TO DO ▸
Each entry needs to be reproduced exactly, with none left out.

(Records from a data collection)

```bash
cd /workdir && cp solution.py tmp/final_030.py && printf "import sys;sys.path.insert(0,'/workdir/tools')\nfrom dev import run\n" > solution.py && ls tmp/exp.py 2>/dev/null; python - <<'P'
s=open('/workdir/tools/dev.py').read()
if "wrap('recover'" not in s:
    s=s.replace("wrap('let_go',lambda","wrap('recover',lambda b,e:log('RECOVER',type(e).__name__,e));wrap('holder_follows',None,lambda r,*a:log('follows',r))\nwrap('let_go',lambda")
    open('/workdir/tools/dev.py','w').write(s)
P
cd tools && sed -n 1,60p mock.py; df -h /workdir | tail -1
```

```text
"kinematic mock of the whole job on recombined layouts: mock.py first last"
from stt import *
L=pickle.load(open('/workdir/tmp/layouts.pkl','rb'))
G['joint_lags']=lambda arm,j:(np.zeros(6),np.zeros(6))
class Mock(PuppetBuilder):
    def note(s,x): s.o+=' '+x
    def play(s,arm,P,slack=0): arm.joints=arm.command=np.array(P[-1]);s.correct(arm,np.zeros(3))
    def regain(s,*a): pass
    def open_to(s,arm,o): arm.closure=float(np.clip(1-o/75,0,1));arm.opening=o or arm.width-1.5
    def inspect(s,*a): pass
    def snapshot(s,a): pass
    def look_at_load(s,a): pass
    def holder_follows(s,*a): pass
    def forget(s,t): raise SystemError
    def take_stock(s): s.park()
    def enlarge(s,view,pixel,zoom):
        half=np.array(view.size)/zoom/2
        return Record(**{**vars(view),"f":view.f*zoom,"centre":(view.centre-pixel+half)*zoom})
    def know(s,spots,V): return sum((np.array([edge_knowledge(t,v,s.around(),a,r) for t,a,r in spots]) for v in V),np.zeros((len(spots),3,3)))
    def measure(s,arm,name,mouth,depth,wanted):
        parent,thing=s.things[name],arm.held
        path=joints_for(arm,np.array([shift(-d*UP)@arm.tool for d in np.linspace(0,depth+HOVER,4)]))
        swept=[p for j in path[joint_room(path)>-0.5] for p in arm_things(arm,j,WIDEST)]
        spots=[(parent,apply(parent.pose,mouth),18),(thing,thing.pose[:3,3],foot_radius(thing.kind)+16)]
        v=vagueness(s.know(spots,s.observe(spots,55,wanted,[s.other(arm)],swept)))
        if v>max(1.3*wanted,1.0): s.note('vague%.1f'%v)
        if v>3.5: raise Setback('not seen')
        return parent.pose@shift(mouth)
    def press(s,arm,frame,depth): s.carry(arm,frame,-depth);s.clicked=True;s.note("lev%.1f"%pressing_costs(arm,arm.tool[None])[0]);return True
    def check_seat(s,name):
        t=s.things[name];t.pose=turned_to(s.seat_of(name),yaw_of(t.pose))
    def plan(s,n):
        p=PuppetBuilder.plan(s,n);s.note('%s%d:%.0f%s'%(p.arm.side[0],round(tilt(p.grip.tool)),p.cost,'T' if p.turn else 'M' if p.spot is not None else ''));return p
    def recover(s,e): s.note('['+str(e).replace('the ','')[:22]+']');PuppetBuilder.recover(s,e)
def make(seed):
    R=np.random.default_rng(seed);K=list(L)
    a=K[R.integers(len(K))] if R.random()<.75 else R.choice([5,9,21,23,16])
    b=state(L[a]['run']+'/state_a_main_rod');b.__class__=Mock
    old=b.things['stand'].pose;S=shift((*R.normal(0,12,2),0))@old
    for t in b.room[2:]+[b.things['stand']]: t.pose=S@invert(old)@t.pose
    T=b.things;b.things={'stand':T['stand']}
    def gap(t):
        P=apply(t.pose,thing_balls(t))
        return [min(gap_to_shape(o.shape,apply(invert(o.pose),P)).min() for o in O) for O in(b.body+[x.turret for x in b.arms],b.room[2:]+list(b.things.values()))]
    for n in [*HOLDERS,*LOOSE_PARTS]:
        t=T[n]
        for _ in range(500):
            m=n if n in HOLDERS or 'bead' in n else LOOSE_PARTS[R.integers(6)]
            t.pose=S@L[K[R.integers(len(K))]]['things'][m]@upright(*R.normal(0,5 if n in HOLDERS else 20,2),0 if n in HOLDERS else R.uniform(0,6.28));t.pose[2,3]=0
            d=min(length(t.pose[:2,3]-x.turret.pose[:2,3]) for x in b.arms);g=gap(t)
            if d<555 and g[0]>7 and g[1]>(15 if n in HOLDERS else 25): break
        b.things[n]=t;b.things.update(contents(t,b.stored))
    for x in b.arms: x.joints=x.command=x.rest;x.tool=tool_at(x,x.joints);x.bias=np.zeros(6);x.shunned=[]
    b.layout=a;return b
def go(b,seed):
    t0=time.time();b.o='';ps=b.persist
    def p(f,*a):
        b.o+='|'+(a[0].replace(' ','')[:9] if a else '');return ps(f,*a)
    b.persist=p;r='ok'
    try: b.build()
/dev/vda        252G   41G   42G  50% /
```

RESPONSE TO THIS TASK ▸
```bash
cd /workdir && cp solution.py tmp/final_030.py && printf "import sys;sys.path.insert(0,'/workdir/tools')\nfrom dev import run\n" > solution.py && ls tmp/exp.py 2>/dev/null; python - <<'P'
s=open('/workdir/tools/dev.py').read()
if "wrap('recover'" not in s:
    s=s.replace("wrap('let_go',lambda","wrap('recover',lambda b,e:log('RECOVER',type(e).__name__,e));wrap('holder_follows',None,lambda r,*a:log('follows',r))\nwrap('let_go',lambda")
    open('/workdir/tools/dev.py','w').write(s)
P
cd tools && sed -n 1,60p mock.py; df -h /workdir | tail -1
```

```text
"kinematic mock of the whole job on recombined layouts: mock.py first last"
from stt import *
L=pickle.load(open('/workdir/tmp/layouts.pkl','rb'))
G['joint_lags']=lambda arm,j:(np.zeros(6),np.zeros(6))
class Mock(PuppetBuilder):
    def note(s,x): s.o+=' '+x
    def play(s,arm,P,slack=0): arm.joints=arm.command=np.array(P[-1]);s.correct(arm,np.zeros(3))
    def regain(s,*a): pass
    def open_to(s,arm,o): arm.closure=float(np.clip(1-o/75,0,1));arm.opening=o or arm.width-1.5
    def inspect(s,*a): pass
    def snapshot(s,a): pass
    def look_at_load(s,a): pass
    def holder_follows(s,*a): pass
    def forget(s,t): raise SystemError
    def take_stock(s): s.park()
    def enlarge(s,view,pixel,zoom):
        half=np.array(view.size)/zoom/2
        return Record(**{**vars(view),"f":view.f*zoom,"centre":(view.centre-pixel+half)*zoom})
    def know(s,spots,V): return sum((np.array([edge_knowledge(t,v,s.around(),a,r) for t,a,r in spots]) for v in V),np.zeros((len(spots),3,3)))
    def measure(s,arm,name,mouth,depth,wanted):
        parent,thing=s.things[name],arm.held
        path=joints_for(arm,np.array([shift(-d*UP)@arm.tool for d in np.linspace(0,depth+HOVER,4)]))
        swept=[p for j in path[joint_room(path)>-0.5] for p in arm_things(arm,j,WIDEST)]
        spots=[(parent,apply(parent.pose,mouth),18),(thing,thing.pose[:3,3],foot_radius(thing.kind)+16)]
        v=vagueness(s.know(spots,s.observe(spots,55,wanted,[s.other(arm)],swept)))
        if v>max(1.3*wanted,1.0): s.note('vague%.1f'%v)
        if v>3.5: raise Setback('not seen')
        return parent.pose@shift(mouth)
    def press(s,arm,frame,depth): s.carry(arm,frame,-depth);s.clicked=True;s.note("lev%.1f"%pressing_costs(arm,arm.tool[None])[0]);return True
    def check_seat(s,name):
        t=s.things[name];t.pose=turned_to(s.seat_of(name),yaw_of(t.pose))
    def plan(s,n):
        p=PuppetBuilder.plan(s,n);s.note('%s%d:%.0f%s'%(p.arm.side[0],round(tilt(p.grip.tool)),p.cost,'T' if p.turn else 'M' if p.spot is not None else ''));return p
    def recover(s,e): s.note('['+str(e).replace('the ','')[:22]+']');PuppetBuilder.recover(s,e)
def make(seed):
    R=np.random.default_rng(seed);K=list(L)
    a=K[R.integers(len(K))] if R.random()<.75 else R.choice([5,9,21,23,16])
    b=state(L[a]['run']+'/state_a_main_rod');b.__class__=Mock
    old=b.things['stand'].pose;S=shift((*R.normal(0,12,2),0))@old
    for t in b.room[2:]+[b.things['stand']]: t.pose=S@invert(old)@t.pose
    T=b.things;b.things={'stand':T['stand']}
    def gap(t):
        P=apply(t.pose,thing_balls(t))
        return [min(gap_to_shape(o.shape,apply(invert(o.pose),P)).min() for o in O) for O in(b.body+[x.turret for x in b.arms],b.room[2:]+list(b.things.values()))]
    for n in [*HOLDERS,*LOOSE_PARTS]:
        t=T[n]
        for _ in range(500):
            m=n if n in HOLDERS or 'bead' in n else LOOSE_PARTS[R.integers(6)]
            t.pose=S@L[K[R.integers(len(K))]]['things'][m]@upright(*R.normal(0,5 if n in HOLDERS else 20,2),0 if n in HOLDERS else R.uniform(0,6.28));t.pose[2,3]=0
            d=min(length(t.pose[:2,3]-x.turret.pose[:2,3]) for x in b.arms);g=gap(t)
            if d<555 and g[0]>7 and g[1]>(15 if n in HOLDERS else 25): break
        b.things[n]=t;b.things.update(contents(t,b.stored))
    for x in b.arms: x.joints=x.command=x.rest;x.tool=tool_at(x,x.joints);x.bias=np.zeros(6);x.shunned=[]
    b.layout=a;return b
def go(b,seed):
    t0=time.time();b.o='';ps=b.persist
    def p(f,*a):
        b.o+='|'+(a[0].replace(' ','')[:9] if a else '');return ps(f,*a)
    b.persist=p;r='ok'
    try: b.build()
/dev/vda        252G   41G   42G  50% /
```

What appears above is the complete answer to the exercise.